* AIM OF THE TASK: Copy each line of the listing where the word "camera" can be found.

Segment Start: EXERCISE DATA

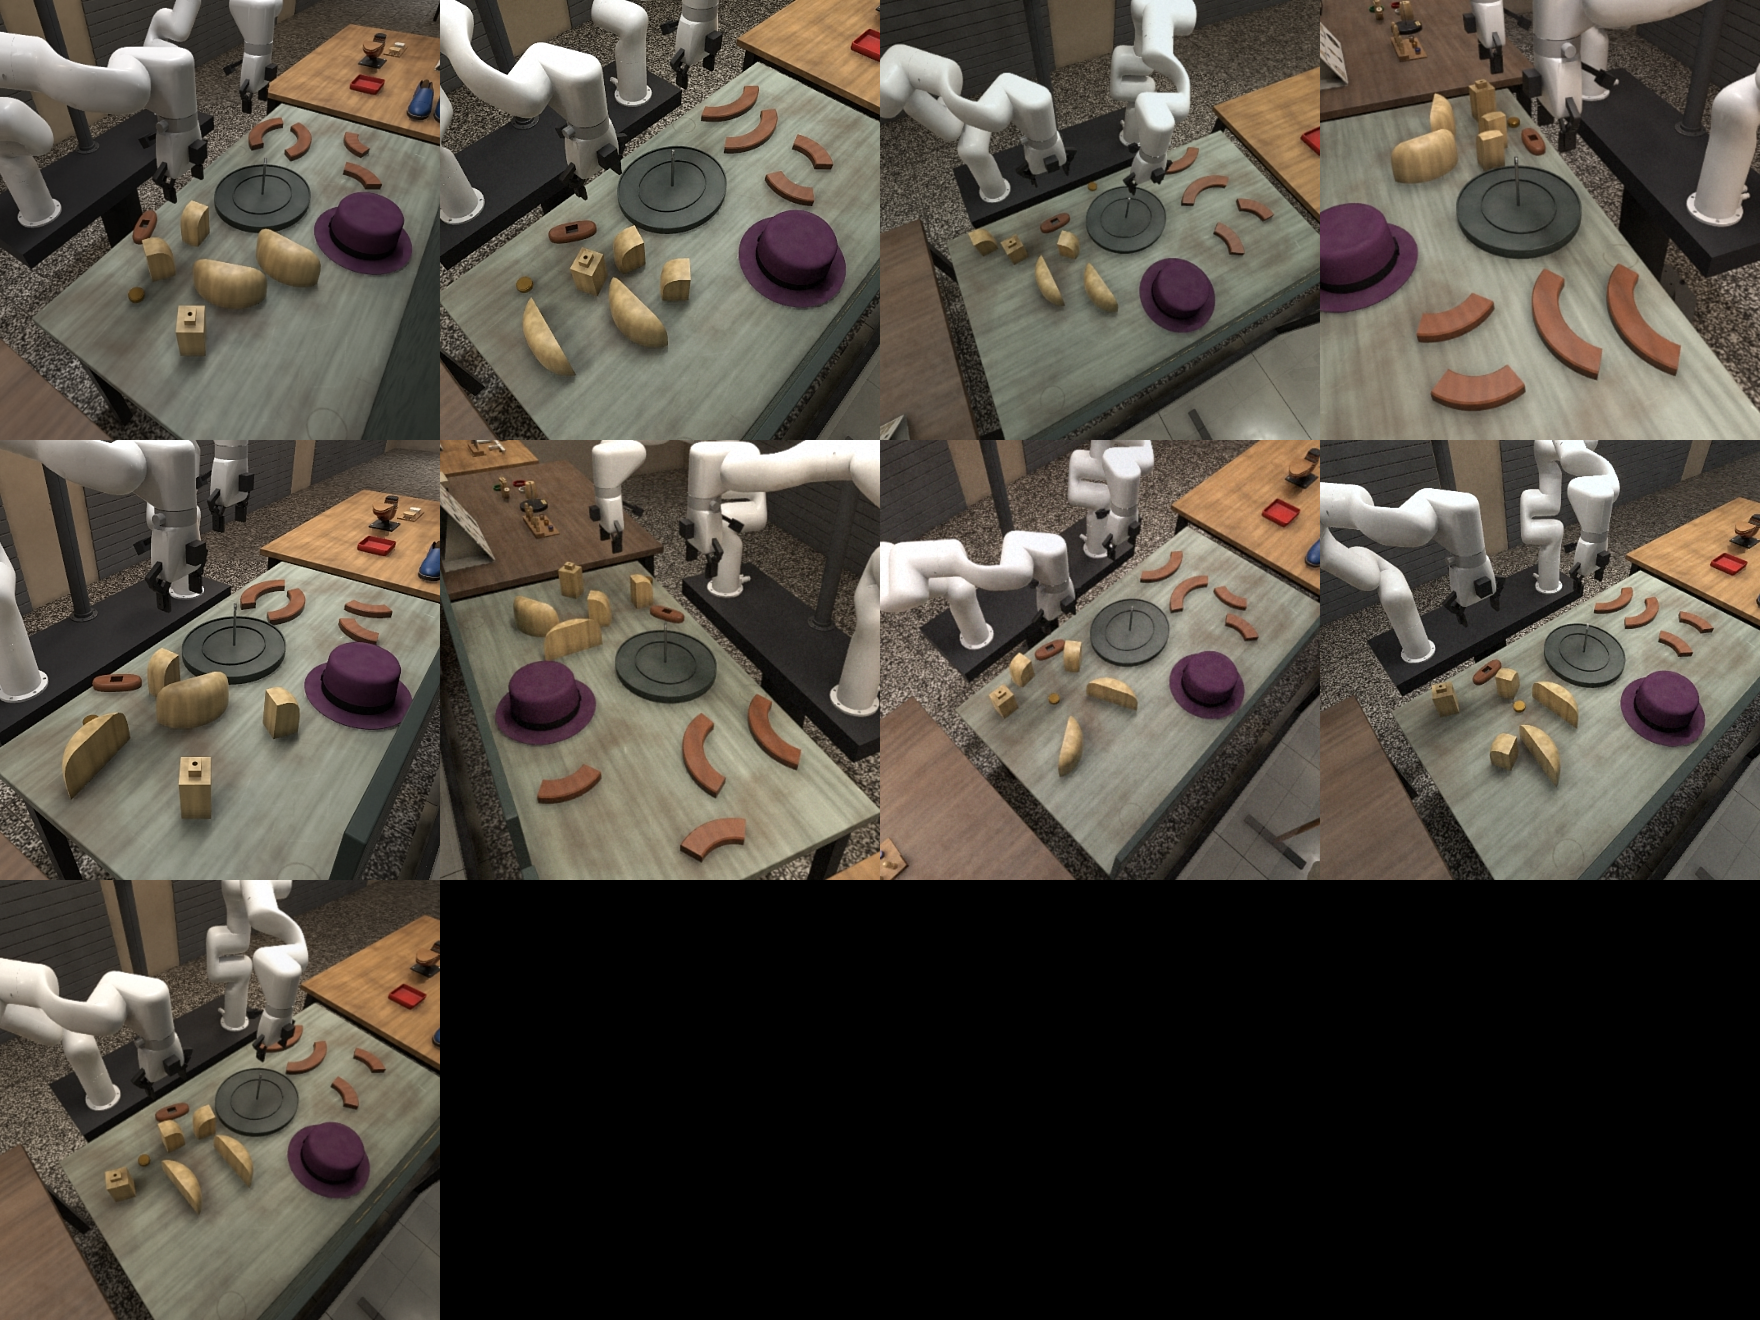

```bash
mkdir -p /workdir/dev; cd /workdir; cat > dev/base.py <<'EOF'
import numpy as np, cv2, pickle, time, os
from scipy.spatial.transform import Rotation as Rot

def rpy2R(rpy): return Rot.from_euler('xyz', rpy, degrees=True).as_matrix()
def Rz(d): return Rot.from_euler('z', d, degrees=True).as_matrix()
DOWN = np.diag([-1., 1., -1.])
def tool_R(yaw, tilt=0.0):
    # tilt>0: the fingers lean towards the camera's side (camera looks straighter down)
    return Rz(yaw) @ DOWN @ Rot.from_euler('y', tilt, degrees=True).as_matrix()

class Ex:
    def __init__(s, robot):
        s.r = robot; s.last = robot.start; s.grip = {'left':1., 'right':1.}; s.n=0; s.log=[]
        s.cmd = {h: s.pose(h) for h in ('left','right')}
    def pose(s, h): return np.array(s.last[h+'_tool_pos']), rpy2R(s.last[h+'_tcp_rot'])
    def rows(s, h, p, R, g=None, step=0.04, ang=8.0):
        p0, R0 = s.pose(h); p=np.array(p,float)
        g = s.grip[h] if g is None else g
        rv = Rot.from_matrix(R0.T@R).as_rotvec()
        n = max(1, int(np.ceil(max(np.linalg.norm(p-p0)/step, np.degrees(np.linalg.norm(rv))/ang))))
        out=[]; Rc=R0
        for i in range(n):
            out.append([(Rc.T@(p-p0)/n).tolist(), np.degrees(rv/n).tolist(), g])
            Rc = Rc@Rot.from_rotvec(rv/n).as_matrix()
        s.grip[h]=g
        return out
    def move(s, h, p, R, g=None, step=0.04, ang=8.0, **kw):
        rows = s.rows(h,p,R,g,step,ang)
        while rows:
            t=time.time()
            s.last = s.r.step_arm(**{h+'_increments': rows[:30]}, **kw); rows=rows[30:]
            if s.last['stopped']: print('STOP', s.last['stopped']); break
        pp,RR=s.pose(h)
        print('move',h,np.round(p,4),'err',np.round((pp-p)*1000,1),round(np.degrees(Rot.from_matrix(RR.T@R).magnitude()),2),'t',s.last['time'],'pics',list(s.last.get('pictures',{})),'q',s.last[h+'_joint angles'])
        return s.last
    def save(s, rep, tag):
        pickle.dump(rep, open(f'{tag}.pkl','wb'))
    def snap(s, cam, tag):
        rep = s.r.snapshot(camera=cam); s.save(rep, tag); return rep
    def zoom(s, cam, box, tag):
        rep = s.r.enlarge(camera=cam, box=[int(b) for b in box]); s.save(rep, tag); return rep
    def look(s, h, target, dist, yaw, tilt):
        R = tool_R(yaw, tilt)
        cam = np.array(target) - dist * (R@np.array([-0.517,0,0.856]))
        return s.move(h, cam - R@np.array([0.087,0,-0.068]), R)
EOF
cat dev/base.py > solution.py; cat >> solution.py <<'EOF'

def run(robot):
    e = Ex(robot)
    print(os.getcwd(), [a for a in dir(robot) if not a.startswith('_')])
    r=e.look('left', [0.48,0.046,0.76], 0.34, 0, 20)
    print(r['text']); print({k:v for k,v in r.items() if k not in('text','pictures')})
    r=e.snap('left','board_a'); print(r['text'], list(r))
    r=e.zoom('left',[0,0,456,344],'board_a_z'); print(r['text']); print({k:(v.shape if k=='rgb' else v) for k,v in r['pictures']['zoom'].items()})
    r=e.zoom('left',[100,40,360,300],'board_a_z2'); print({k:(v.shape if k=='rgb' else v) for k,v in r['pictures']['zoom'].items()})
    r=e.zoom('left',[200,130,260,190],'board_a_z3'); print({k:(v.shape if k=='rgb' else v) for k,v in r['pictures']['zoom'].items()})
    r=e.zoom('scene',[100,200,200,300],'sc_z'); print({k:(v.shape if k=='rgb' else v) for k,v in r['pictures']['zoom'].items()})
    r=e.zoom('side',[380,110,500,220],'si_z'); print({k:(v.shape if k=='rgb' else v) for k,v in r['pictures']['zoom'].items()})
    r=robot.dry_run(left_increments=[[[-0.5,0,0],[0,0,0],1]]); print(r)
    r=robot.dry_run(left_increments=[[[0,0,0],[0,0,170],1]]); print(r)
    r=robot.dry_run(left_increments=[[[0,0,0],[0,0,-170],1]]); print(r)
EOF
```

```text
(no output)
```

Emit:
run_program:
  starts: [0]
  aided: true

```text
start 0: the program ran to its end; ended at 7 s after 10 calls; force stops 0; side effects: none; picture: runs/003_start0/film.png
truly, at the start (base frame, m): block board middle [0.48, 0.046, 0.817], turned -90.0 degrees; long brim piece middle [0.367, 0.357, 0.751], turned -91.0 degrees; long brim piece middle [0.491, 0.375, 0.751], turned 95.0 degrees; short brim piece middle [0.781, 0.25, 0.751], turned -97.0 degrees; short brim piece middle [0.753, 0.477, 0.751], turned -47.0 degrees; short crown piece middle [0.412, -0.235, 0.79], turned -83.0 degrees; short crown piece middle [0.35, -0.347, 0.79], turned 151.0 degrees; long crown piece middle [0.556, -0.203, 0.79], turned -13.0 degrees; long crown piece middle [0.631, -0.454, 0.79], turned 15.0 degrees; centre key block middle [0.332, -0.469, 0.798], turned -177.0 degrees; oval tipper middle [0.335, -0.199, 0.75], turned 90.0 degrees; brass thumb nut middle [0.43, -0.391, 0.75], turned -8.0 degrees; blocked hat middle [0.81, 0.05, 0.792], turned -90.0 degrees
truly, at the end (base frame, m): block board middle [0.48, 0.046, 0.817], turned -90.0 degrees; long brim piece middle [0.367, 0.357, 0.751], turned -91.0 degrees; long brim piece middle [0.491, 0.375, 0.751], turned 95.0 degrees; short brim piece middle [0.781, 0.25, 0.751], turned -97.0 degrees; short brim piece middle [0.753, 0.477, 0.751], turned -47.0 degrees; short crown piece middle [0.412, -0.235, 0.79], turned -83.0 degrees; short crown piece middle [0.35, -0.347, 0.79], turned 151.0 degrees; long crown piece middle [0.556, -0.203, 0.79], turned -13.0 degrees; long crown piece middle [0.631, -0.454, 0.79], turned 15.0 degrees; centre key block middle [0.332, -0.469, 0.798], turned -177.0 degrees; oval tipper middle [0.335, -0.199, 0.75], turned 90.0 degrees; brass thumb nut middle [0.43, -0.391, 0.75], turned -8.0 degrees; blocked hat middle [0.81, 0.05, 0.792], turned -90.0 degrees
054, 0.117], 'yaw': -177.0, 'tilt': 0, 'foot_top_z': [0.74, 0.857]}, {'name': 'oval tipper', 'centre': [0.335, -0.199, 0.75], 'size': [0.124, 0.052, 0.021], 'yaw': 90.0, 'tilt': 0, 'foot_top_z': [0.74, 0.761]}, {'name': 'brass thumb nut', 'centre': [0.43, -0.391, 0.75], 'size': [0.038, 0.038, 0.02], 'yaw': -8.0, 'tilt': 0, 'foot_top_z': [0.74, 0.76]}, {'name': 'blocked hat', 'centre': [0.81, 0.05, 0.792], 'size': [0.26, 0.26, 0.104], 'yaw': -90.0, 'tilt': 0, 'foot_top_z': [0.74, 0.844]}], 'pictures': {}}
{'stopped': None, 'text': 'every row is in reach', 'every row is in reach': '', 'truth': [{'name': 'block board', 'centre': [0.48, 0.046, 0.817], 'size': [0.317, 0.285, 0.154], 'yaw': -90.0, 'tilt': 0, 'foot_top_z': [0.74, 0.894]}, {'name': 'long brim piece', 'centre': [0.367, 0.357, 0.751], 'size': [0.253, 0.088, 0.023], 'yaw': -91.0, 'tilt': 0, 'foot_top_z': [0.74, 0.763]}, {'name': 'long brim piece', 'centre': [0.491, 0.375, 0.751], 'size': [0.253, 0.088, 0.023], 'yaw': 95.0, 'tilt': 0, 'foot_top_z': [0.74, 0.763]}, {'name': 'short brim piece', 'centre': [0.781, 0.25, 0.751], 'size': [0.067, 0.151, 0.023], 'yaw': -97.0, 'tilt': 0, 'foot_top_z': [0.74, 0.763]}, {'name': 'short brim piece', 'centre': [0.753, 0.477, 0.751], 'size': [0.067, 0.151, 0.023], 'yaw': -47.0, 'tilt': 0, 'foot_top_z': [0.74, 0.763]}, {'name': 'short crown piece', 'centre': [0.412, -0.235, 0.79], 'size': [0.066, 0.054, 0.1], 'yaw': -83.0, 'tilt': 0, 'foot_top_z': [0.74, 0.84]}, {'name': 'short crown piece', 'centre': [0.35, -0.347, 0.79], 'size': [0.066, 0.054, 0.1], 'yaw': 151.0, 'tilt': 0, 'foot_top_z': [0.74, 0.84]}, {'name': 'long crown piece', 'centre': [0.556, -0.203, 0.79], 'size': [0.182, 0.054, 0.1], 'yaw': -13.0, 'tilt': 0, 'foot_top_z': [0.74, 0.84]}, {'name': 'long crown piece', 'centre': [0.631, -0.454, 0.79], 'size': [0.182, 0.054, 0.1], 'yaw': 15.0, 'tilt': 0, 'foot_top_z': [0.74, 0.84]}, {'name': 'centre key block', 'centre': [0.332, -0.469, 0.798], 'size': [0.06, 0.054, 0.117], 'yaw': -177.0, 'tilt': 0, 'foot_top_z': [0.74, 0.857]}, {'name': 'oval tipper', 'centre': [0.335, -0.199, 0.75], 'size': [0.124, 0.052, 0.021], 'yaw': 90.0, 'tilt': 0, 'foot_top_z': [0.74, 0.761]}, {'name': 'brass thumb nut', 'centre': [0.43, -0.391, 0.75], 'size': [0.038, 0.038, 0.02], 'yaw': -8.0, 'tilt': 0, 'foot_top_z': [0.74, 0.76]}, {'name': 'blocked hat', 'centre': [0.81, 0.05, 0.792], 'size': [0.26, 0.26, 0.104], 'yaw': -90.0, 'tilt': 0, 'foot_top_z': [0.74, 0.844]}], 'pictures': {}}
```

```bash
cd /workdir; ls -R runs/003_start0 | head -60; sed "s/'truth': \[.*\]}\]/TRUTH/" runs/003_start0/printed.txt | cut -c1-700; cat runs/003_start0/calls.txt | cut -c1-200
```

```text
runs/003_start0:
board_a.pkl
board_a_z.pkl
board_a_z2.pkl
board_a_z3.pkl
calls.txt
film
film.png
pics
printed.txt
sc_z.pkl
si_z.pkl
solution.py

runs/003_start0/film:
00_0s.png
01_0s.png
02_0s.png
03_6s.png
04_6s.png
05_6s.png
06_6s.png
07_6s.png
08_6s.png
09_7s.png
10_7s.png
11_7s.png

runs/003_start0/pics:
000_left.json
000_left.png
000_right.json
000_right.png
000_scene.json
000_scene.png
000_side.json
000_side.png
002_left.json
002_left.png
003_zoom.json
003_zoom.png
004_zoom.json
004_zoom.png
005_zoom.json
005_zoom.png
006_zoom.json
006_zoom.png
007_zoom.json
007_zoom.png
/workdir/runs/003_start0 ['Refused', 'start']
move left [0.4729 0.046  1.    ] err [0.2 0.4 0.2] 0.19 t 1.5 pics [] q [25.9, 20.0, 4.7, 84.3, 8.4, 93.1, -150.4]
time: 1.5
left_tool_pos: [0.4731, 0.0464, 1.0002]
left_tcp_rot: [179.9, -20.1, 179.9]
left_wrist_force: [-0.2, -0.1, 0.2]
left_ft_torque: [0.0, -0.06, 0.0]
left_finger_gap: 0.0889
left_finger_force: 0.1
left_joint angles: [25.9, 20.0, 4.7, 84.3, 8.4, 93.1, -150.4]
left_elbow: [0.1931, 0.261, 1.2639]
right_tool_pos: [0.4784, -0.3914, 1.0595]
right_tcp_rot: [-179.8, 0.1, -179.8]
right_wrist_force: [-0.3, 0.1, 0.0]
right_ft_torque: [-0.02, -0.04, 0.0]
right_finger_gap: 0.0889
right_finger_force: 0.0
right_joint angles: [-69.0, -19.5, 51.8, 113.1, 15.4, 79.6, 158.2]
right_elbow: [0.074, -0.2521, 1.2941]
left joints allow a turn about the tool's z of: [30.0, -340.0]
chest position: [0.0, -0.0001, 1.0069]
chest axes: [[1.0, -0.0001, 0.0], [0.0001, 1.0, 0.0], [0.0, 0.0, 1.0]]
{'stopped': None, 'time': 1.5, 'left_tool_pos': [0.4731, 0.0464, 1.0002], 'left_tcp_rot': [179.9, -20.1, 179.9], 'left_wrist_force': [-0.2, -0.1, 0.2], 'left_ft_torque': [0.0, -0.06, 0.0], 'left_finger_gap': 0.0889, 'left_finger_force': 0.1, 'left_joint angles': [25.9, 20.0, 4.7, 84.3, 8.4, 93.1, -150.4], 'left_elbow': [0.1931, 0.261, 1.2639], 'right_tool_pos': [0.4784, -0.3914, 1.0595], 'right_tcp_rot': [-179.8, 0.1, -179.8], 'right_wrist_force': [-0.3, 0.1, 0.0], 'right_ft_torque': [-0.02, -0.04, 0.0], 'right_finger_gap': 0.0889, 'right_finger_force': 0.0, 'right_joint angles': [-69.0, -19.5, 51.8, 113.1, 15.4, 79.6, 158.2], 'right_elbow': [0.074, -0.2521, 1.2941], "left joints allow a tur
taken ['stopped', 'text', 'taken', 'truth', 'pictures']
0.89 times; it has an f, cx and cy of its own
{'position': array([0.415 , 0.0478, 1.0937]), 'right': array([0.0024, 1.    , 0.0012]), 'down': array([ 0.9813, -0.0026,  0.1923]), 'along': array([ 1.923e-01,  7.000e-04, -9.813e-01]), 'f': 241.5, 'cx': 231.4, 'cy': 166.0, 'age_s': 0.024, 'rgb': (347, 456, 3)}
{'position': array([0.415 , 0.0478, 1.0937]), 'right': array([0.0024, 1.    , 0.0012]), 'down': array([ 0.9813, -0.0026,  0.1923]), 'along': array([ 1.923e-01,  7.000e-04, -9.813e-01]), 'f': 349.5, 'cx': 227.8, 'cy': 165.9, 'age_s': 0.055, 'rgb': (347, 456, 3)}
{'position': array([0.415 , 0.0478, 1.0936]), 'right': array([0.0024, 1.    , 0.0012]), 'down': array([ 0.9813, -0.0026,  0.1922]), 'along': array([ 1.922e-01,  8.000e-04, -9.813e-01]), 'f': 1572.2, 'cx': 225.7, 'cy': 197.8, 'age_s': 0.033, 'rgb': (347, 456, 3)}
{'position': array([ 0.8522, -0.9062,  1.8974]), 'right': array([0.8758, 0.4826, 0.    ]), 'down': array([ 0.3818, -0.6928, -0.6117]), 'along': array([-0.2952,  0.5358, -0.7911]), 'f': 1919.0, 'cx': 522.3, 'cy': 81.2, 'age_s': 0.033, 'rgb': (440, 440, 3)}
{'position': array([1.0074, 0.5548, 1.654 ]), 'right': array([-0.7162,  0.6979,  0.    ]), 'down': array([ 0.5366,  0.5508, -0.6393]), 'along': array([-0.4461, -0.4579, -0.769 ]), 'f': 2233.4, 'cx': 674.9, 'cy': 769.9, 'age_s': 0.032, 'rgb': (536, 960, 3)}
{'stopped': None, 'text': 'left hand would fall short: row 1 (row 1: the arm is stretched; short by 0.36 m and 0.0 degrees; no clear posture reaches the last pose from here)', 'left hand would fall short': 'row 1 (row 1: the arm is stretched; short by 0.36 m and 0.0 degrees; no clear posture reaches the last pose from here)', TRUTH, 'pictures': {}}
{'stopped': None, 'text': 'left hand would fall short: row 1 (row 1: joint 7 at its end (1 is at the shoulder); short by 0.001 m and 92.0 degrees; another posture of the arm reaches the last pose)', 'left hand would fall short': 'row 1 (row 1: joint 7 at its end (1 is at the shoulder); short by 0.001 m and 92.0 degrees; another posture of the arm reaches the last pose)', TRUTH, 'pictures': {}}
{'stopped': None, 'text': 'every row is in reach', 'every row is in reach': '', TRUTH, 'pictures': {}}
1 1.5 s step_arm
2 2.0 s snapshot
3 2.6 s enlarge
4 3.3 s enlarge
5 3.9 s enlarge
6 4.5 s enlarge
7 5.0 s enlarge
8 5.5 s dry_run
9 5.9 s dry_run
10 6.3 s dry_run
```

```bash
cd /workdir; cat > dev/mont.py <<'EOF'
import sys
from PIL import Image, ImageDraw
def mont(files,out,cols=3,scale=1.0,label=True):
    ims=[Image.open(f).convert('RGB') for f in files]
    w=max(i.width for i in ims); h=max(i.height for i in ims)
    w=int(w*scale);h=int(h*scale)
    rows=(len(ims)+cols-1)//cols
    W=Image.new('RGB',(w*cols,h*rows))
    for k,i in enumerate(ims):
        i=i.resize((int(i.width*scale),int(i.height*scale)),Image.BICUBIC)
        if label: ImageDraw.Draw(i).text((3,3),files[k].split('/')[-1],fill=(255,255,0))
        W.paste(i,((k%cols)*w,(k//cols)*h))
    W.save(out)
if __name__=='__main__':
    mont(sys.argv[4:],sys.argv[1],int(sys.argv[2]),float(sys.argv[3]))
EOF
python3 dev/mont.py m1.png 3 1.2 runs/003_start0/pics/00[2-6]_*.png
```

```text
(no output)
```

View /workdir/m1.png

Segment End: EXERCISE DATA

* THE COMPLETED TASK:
    # tilt>0: the fingers lean towards the camera's side (camera looks straighter down)
        rep = s.r.snapshot(camera=cam); s.save(rep, tag); return rep
        rep = s.r.enlarge(camera=cam, box=[int(b) for b in box]); s.save(rep, tag); return rep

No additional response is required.